“Nearly all the time,” the girl sighed. “As she grows older my mother gets more fault-finding and suspicious than ever. Then she has set her mind on my marrying Mr. Hillhouse. They seem to be working together to that end, and it is very tiresome to me.”
“Well, I'm glad you don't love him,” Floyd said. “I don't think he could make any one of your nature happy.”
The girl stared into his eyes. They had reached the gate of the farm-house and he opened it for her. “Now, good-night,” he said, pressing her hand. “Remember, if you ever hear a lonely whippoorwill calling, that he is longing for companionship.”
She leaned over the gate, drawing it towards her till the iron latch clicked in its catch. With a shudder she recalled the hot kiss he had pressed upon her lips, and wondered what he might later think about it.
“I'll never meet you there at night,” she said, firmly. “My mother doesn't treat me right, but I shall not act that way when she is asleep. You may come to see me here now and then, but it will go no further than that.”
“Well, I shall sit alone in the arbor,” he returned with a low laugh, “and I hope your hard heart will keep you awake. I wouldn't treat a hound-dog that way, little girl.”
“Well, I shall treat a strong man that way,” she said, and she went into the house.
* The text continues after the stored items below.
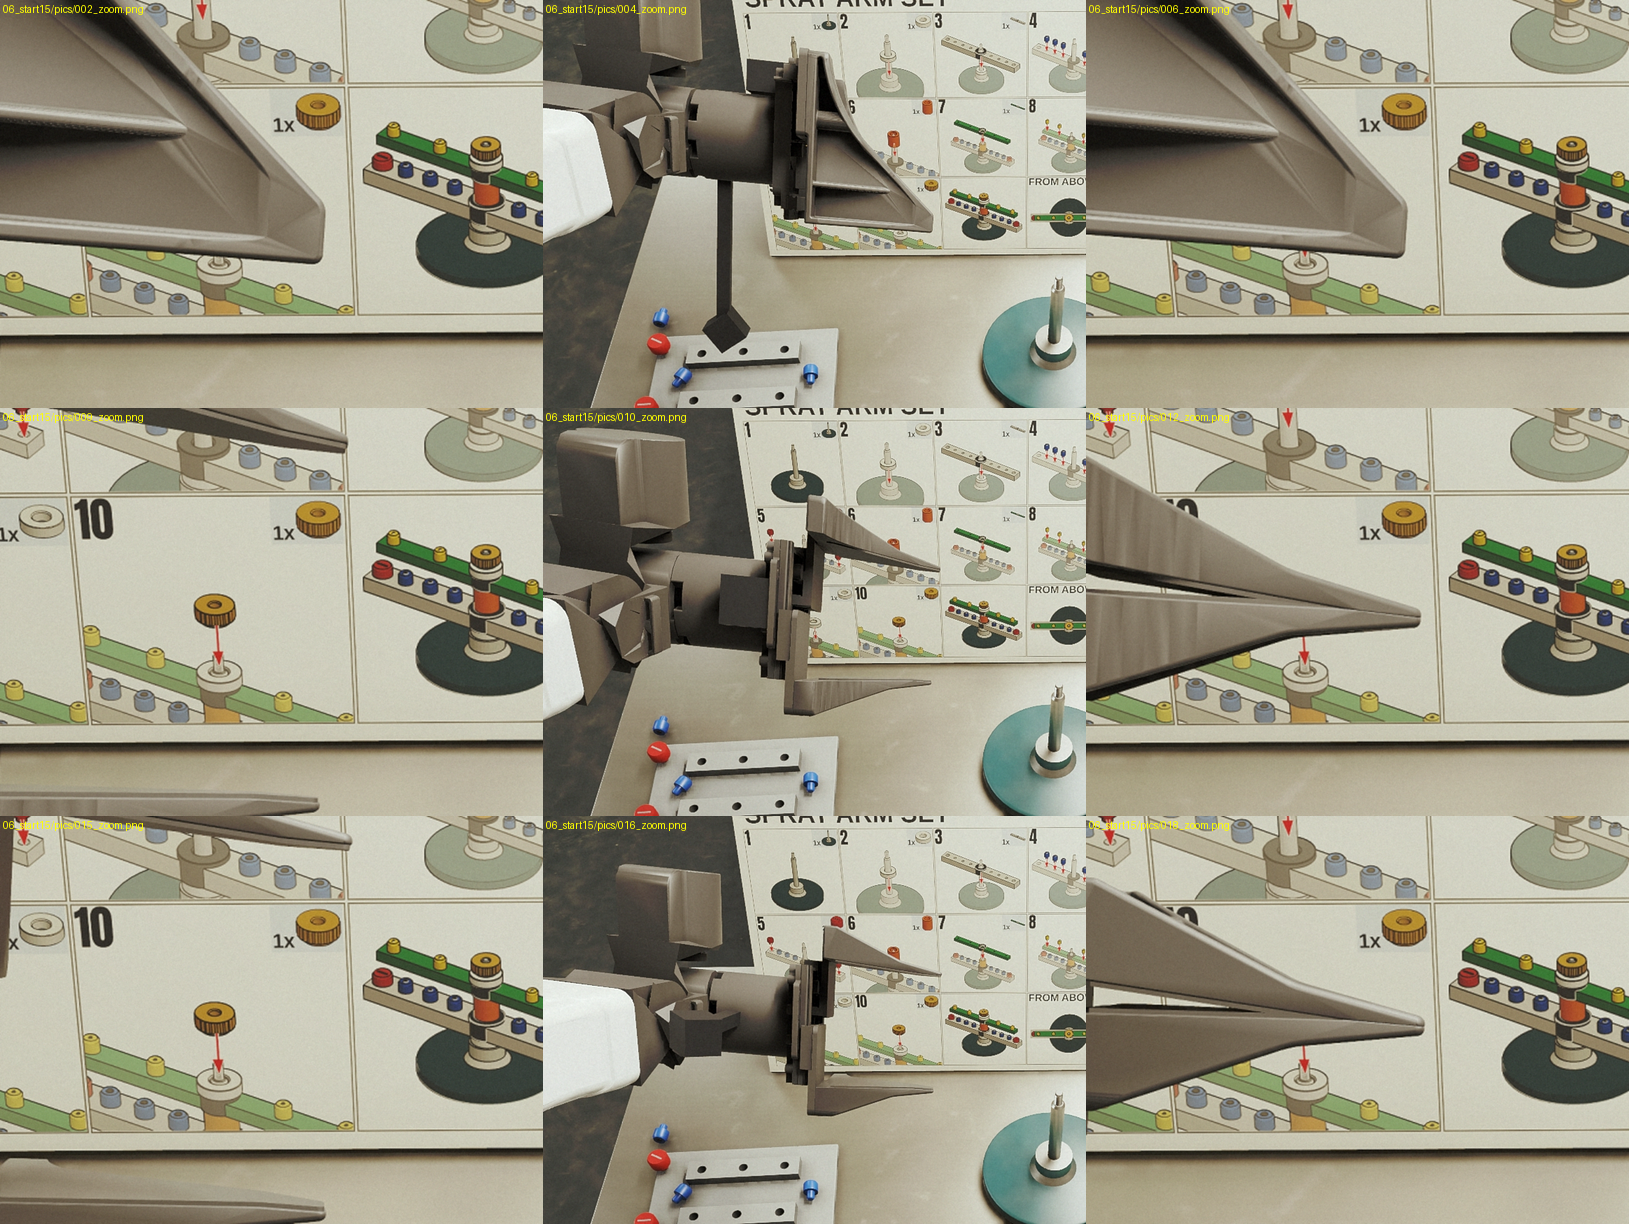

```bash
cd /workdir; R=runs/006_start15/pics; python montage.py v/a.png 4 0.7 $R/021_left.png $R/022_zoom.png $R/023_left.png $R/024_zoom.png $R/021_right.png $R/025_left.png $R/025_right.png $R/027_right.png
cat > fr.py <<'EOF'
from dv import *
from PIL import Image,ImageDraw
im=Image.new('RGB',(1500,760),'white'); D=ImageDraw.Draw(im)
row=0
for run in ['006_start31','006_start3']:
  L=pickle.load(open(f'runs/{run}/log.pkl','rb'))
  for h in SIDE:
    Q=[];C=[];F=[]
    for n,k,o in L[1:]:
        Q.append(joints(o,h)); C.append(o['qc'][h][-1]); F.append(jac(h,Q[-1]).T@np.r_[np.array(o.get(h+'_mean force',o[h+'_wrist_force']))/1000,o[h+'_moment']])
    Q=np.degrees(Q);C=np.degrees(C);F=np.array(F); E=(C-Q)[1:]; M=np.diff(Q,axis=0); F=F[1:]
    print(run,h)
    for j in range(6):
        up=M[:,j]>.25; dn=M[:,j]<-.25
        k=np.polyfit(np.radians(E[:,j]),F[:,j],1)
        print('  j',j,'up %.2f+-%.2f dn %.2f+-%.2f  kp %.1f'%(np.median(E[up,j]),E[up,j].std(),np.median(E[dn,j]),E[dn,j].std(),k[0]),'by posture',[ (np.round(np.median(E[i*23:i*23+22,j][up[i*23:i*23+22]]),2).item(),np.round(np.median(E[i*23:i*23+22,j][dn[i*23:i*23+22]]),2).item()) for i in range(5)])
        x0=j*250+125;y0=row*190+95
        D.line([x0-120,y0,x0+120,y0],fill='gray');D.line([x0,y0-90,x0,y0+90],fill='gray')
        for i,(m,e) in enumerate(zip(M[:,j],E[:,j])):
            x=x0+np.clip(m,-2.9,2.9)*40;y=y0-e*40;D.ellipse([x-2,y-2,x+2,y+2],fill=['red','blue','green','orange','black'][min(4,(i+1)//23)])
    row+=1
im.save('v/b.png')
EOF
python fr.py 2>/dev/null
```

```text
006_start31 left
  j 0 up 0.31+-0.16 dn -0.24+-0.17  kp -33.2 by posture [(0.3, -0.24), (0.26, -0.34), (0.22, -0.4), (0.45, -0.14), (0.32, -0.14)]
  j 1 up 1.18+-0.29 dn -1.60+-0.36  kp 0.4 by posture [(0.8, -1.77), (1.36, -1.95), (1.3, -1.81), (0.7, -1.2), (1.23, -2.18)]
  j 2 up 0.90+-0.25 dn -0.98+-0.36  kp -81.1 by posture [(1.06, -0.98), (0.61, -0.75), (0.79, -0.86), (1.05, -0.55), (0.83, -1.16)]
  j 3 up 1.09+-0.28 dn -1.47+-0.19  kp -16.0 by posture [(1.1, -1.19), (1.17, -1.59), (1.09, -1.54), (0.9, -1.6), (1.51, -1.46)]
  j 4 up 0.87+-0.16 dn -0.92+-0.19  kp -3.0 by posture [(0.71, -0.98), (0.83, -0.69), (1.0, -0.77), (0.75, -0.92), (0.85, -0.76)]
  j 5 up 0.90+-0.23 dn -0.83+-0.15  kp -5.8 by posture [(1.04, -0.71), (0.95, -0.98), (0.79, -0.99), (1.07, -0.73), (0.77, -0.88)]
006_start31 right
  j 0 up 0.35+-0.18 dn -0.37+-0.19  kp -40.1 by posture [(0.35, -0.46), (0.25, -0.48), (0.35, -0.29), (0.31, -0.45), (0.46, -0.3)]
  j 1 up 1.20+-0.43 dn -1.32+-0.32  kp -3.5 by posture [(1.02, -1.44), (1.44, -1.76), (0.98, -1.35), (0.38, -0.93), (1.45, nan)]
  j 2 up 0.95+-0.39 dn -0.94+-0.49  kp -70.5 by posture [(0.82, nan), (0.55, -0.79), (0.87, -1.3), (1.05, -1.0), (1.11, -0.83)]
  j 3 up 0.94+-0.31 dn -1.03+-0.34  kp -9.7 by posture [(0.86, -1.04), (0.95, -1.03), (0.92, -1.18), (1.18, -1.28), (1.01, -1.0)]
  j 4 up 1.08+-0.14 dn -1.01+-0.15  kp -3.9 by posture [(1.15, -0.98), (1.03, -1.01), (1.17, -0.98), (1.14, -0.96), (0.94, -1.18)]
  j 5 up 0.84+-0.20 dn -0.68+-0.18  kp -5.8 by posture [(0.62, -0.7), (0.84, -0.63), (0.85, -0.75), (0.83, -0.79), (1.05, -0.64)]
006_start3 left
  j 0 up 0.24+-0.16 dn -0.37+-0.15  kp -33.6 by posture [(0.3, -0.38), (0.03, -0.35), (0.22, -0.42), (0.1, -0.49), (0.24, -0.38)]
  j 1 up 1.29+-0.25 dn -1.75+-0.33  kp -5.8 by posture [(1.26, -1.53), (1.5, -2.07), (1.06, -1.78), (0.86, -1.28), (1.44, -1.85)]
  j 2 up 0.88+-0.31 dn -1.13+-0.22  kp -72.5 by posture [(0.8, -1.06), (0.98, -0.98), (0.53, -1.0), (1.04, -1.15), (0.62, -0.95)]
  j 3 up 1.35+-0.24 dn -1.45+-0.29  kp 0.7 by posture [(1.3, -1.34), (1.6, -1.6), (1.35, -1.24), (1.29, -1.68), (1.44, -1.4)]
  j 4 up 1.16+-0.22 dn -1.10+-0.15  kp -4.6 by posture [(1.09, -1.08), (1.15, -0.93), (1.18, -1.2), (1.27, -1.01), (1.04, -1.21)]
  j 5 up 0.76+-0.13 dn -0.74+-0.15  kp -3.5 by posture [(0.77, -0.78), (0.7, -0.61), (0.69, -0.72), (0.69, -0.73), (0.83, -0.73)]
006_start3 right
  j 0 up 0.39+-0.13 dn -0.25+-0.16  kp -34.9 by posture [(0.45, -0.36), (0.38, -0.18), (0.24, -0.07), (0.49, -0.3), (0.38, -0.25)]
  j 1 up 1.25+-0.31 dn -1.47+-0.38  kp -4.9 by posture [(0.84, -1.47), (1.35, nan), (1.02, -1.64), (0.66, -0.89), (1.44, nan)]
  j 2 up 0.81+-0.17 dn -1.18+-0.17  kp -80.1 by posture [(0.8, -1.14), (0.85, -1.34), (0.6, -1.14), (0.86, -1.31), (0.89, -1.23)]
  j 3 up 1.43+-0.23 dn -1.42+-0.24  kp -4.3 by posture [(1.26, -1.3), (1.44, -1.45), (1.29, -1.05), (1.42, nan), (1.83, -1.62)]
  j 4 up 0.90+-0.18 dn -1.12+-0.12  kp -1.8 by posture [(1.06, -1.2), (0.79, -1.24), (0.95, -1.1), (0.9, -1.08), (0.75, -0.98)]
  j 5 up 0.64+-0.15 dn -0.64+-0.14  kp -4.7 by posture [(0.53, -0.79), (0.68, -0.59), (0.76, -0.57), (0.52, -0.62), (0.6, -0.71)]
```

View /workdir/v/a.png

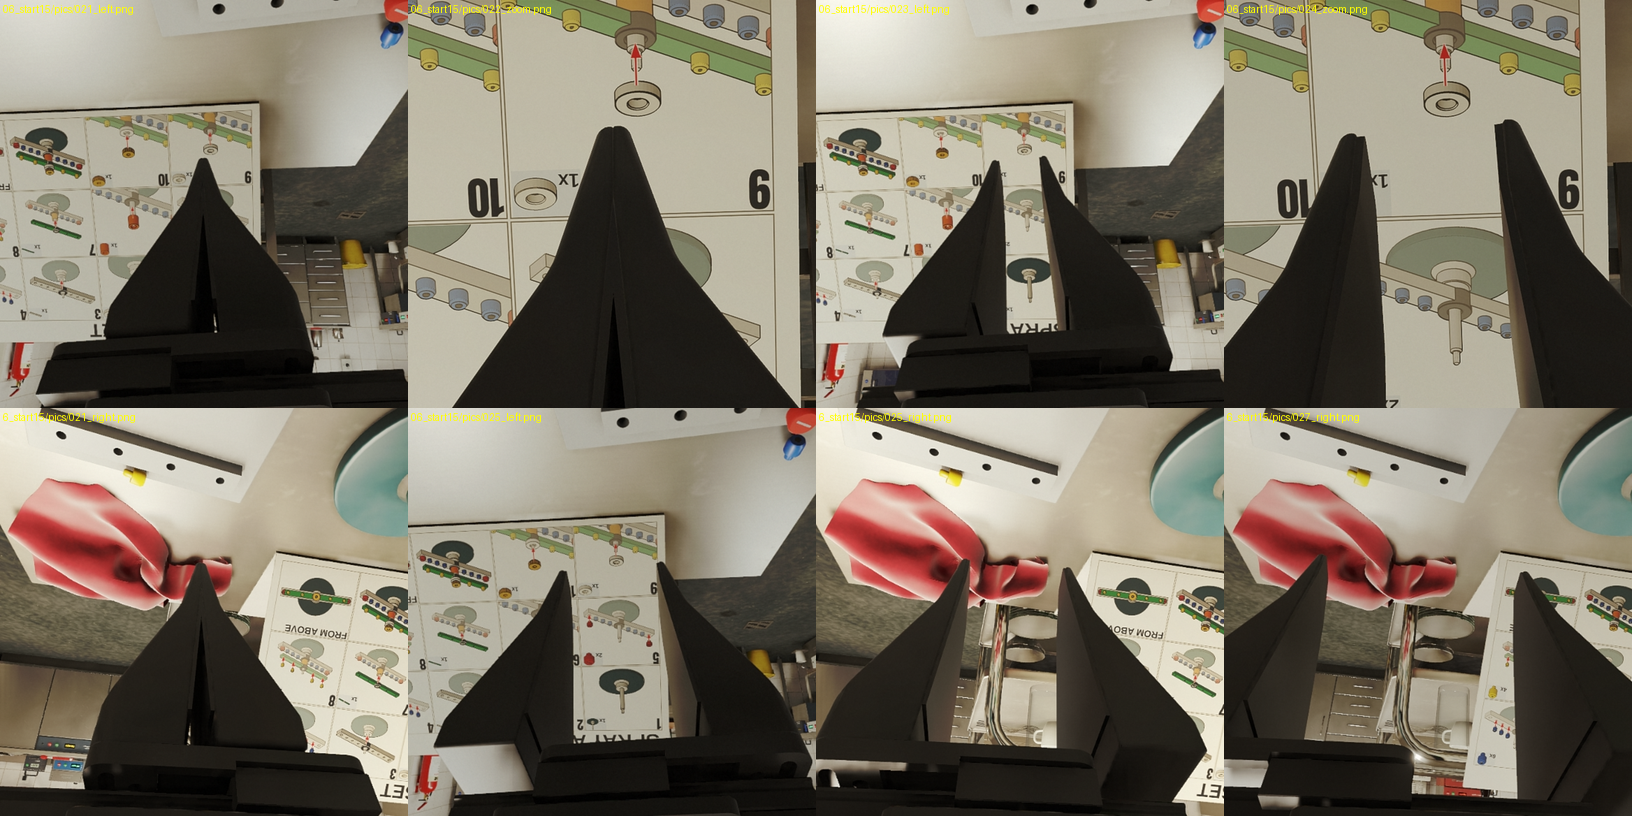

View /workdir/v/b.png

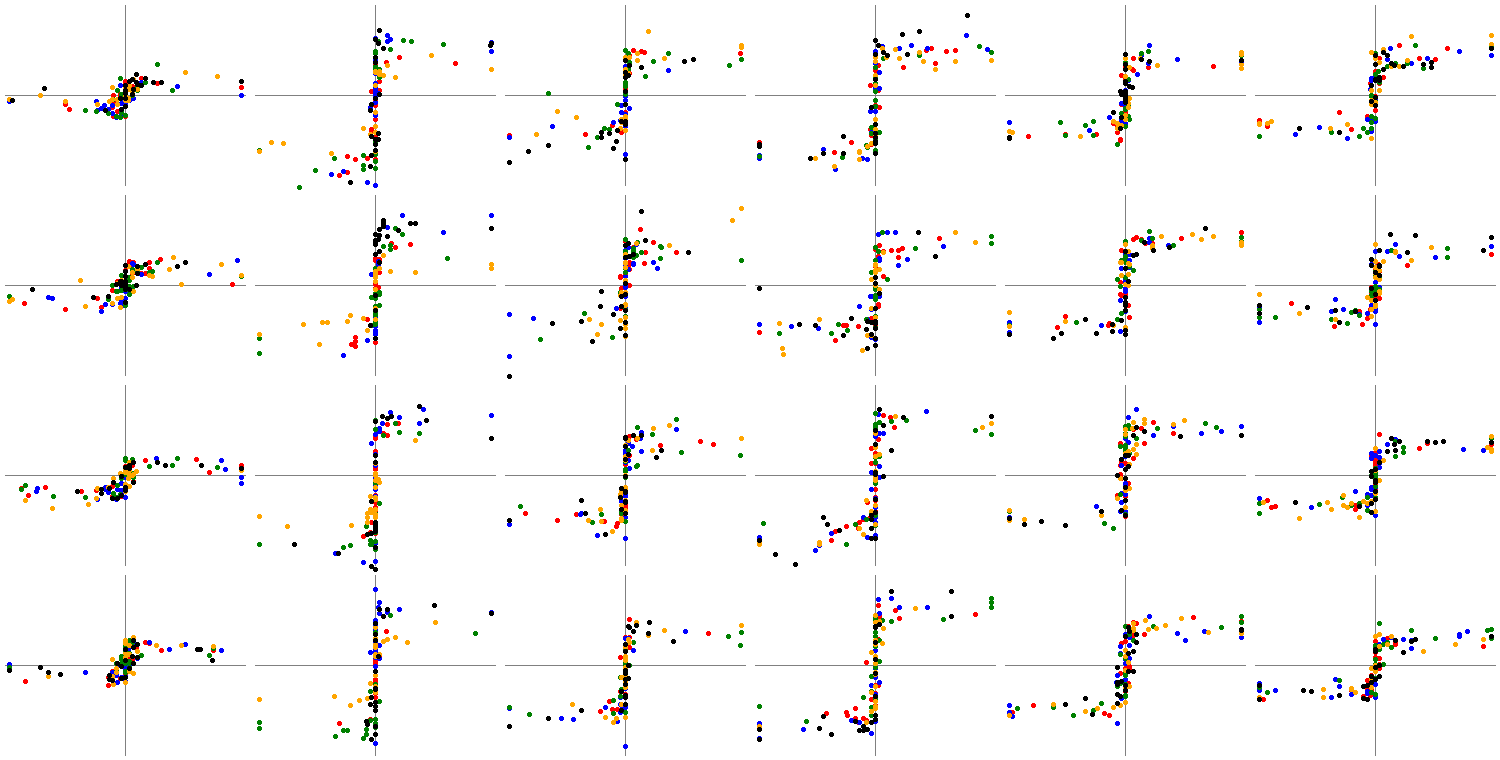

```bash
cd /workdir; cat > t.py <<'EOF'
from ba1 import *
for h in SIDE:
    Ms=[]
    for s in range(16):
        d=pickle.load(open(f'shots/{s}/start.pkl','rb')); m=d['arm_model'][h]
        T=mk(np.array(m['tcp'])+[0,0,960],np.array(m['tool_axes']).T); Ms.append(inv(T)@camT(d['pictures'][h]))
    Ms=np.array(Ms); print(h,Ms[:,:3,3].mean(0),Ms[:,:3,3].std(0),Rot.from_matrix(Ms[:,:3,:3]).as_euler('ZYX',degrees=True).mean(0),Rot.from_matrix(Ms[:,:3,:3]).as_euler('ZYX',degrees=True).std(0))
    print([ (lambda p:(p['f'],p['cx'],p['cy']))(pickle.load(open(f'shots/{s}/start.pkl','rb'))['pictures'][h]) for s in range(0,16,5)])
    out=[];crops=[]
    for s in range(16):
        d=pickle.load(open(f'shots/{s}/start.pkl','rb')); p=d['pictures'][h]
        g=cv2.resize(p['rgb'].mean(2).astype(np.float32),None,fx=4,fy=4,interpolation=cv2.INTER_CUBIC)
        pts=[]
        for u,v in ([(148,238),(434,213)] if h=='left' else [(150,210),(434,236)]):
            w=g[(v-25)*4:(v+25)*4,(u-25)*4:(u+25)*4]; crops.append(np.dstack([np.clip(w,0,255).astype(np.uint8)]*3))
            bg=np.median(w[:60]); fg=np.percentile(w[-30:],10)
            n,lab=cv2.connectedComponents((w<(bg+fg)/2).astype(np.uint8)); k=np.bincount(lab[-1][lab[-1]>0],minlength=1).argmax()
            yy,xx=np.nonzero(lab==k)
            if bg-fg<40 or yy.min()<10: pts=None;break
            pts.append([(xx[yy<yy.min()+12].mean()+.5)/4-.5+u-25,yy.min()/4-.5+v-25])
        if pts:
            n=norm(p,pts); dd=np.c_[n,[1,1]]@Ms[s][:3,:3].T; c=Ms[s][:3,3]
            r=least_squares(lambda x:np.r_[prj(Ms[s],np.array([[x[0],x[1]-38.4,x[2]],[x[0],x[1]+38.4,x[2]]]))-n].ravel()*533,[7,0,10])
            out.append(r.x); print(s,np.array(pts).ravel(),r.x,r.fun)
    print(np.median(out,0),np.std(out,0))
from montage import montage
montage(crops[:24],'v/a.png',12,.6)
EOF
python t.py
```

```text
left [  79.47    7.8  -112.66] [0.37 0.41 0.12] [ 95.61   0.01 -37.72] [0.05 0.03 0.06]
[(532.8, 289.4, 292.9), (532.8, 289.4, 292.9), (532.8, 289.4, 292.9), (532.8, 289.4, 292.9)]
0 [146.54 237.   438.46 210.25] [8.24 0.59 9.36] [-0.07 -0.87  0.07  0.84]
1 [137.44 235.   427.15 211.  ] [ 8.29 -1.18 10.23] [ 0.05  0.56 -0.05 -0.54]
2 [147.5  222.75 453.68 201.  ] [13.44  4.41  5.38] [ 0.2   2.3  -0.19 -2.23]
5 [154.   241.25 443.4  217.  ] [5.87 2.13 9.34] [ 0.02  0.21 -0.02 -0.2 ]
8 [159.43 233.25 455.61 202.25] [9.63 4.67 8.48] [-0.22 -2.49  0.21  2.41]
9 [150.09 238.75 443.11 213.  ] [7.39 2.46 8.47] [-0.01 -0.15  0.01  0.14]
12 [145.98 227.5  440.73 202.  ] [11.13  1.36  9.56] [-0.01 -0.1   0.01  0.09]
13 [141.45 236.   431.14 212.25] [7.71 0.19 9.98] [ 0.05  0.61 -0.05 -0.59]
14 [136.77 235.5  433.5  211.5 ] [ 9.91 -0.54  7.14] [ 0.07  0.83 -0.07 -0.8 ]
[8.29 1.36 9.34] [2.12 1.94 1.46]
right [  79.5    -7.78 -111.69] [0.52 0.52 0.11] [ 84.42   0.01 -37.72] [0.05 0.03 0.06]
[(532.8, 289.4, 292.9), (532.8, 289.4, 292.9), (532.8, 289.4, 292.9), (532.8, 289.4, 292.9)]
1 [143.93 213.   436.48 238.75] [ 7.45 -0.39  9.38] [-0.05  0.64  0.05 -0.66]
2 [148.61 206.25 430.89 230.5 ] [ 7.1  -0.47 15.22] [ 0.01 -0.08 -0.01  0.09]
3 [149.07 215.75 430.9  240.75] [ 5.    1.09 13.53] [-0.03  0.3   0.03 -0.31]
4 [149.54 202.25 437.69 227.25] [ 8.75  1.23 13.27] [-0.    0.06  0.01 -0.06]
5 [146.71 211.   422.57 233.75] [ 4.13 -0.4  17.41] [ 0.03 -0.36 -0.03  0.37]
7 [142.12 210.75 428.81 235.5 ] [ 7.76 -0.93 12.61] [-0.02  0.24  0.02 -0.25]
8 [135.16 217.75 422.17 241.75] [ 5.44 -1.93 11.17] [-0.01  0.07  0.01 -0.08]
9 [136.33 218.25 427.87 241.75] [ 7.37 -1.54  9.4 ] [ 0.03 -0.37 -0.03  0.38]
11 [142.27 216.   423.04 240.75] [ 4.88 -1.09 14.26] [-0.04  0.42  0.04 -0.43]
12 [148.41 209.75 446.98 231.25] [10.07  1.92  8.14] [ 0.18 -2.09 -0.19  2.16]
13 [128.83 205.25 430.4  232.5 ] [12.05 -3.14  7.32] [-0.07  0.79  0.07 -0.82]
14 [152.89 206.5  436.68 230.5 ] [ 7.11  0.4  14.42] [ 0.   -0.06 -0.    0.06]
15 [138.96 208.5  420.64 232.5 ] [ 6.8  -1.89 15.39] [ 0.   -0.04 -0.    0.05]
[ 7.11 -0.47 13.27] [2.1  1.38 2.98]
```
She opened the front-door, which was never locked, and went into her room on the right of the little hall. The night was very still, and down the road she heard Floyd's whippoorwill call growing fainter and fainter as he strode away. She found a match and lighted the lamp on her bureau and looked at her reflection in the little oval-shaped mirror. Remembering his embrace, she shuddered and wiped her lips with her hand.
“He'll despise me,” she muttered. “He'll think I am weak, like those other girls, but I am not. I am not. I'll show him that he can't, and yet”—her head sank to her hands, which were folded on the top of the bureau—“I couldn't help it. My God! I couldn't help it. I must have actually wanted him to—no, I didn't. I didn't; he held me. I had no idea his arm was behind me till he—”
There was a soft step in the hall. The door of her room creaked like the low scream of a cat. A gaunt figure in white stood on the threshold. It was Mrs. Porter in her night-dress, her feet bare, her iron-gray hair hanging loose upon her shoulders.